The Truth About Low Carb Diets
There is a reason why lower-carb diets have gained critical acclaim. They work.
Let’s correct that: They work damn well for certain demographics.
Lower carb diets may be the best approach for improving body composition and biomarkers of health for obese, insulin resistant, and sedentary populations. I’ve consulted with a few corporate wellness programs that have used this strategy to collectively achieve thousands of pounds of weight loss, and even more importantly, dramatic improvements in biomarkers of health.
You give a couch-surfing body just enough carbs to support liver glycogen stores and fuel your brain and central nervous system at rest, and you have everything you need for good cognitive function, energy, and mood without gaining fat. That’s why I love Paleo-style diets as a starting point for these specific types of people demographic.
The Caveman theme is simple to remember and relatively easy to apply, and thus it is a great educational tool for the complete beginner that doesn’t know (or care) much about nutrition. The improvement in food quality and nutrient density almost always improves diet numbers, leading to better blood sugar control, body composition, and biomarkers of health.
This does not mean Paleo is the end-all answer to your dietary needs. It also doesn’t mean low carb is right for your body. The biggest problem is with the active community. Those that run, lift, jump, bike, ski, or do anything at all that requires more energy. Too many people are creating a diet that doesn’t match their level of activity.
Diets to Lose Weight: The Unspoken Rule
Anyone that is active and spends time exercising needs to look at their diet through a different lens. Kicking it with cavemen is not the same thing as crushing the competition. Surviving in the wild is not the same thing as athletically thriving in the arena, lifting more weight, or running faster.
If you want to perform well and look a certain way, you need to consider all of the factors at play.
The diet industry has lost the principle of specificity: matching your nutrition plan to your individual situation, body type, activity levels, current health status, metabolic condition, and physique or performance goals.
So don’t just blindly follow any cookie-cutter system. You must educate yourself, and then test and assess in the real world to see what works best.
High Intensity Exercise: It Changes Everything
Anaerobic exercise (strength training, HIIT, cross-training, intermittent sprint sports, CrossFit) creates a unique metabolic environment, an altered physiological state, and changes the way your body processes nutrients for anywhere from 24 to 72 hours after completion of a training session.
So if you exercise 2 to 4 days a week, then your body is virtually in a recovery mode 100 percent of the time. It is in an altered physiological state beyond pure resting conditions, thus your body’s nutritional needs are completely different than the average sedentary office worker.
A good analogy is your car. If your car has been sitting in the garage, it doesn’t need gas. Loading up on carbs is like trying to fill up a full tank. It just spills over the side.
In the human body, that overspill equates to sugar backing up in the bloodstream (high blood glucose). This in turn leads to body fat storage and a host of other negative effects like elevated triglycerides and cholesterol, insulin resistance, and, eventually, type II diabetes.
However, if you drive your car around every day, sometimes for long mileage, you have to fill it up often. If you don’t, you will run out of gas.
An empty tank in the human body equates with fatigue, depression, lethargy, irritability, impaired performance, muscle loss, stubborn fat, insomnia, low testosterone, impaired thyroid production and metabolic rate.
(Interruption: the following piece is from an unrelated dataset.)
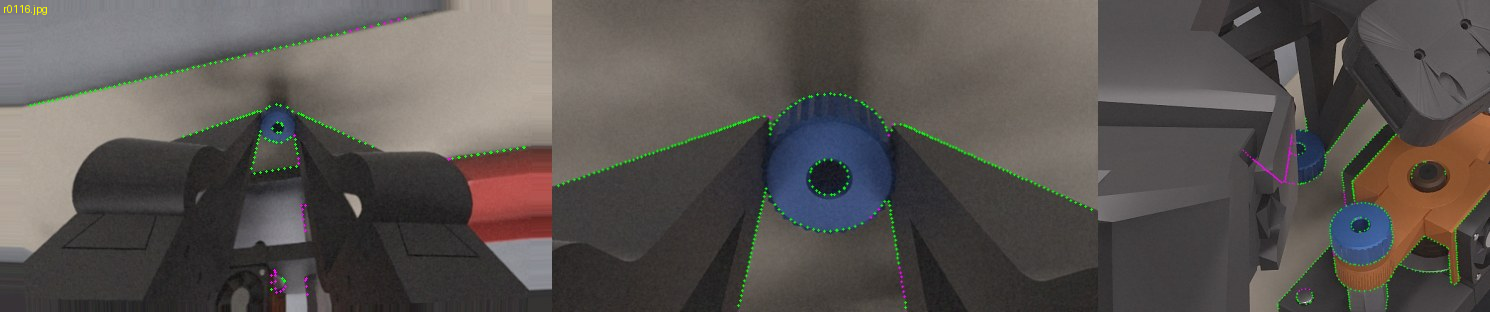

That’s a long way of saying you’ll be incredibly frustrated because despite dieting and training your body is not changing.
Carbs, Weight Loss, and Your Body
If you are an athlete seeing great results on a low-carb plan that’s awesome. Honestly, don’t change anything.
But if you are suffering from any of the symptoms I mentioned above, be humble enough to admit that you might be making a big, mismatched dietary mistake. A funny thing happened to the wheat industry thanks to the low-carb movement: People stopped eating breads and grains.
And that wasn’t all that happened. Lots of dieters who made the change lost weight and felt better than ever. But the reason wasn’t what everyone assumed. While a lower carb diet can help you lose weight, it’s not that carbs are the enemy. In fact, they are a vital nutrient that will help you get lean fast and keep you energized for your workouts.
The reason the diet changes made such a difference was because many people were overeating carbs, and the change in diet meant they were eating more protein and vegetables. So while a low carb diet can be helpful with weight loss, carbs a not inherently bad.
Your carb sensitivity is based on your body. It’s important to know that adding weight occurs by eating too many unused calories.
If you overeat, you’ll store fat, regardless of where those calories are coming from. So controlling weight gain is more about total calorie balance than any particular food, carbs included. And if removing carbs makes you miserable, it’s probably not the right approach for you.
That said, some people find it easier to control their weight when they reduce or avoid carb-heavy foods that they have a tendency to overindulge in. But if you can control your intake, enjoy the carbs. The best way to prevent overeating is to make sure most of your carbs come from raw fruits and vegetables, while leaving a minor proportion for desserts.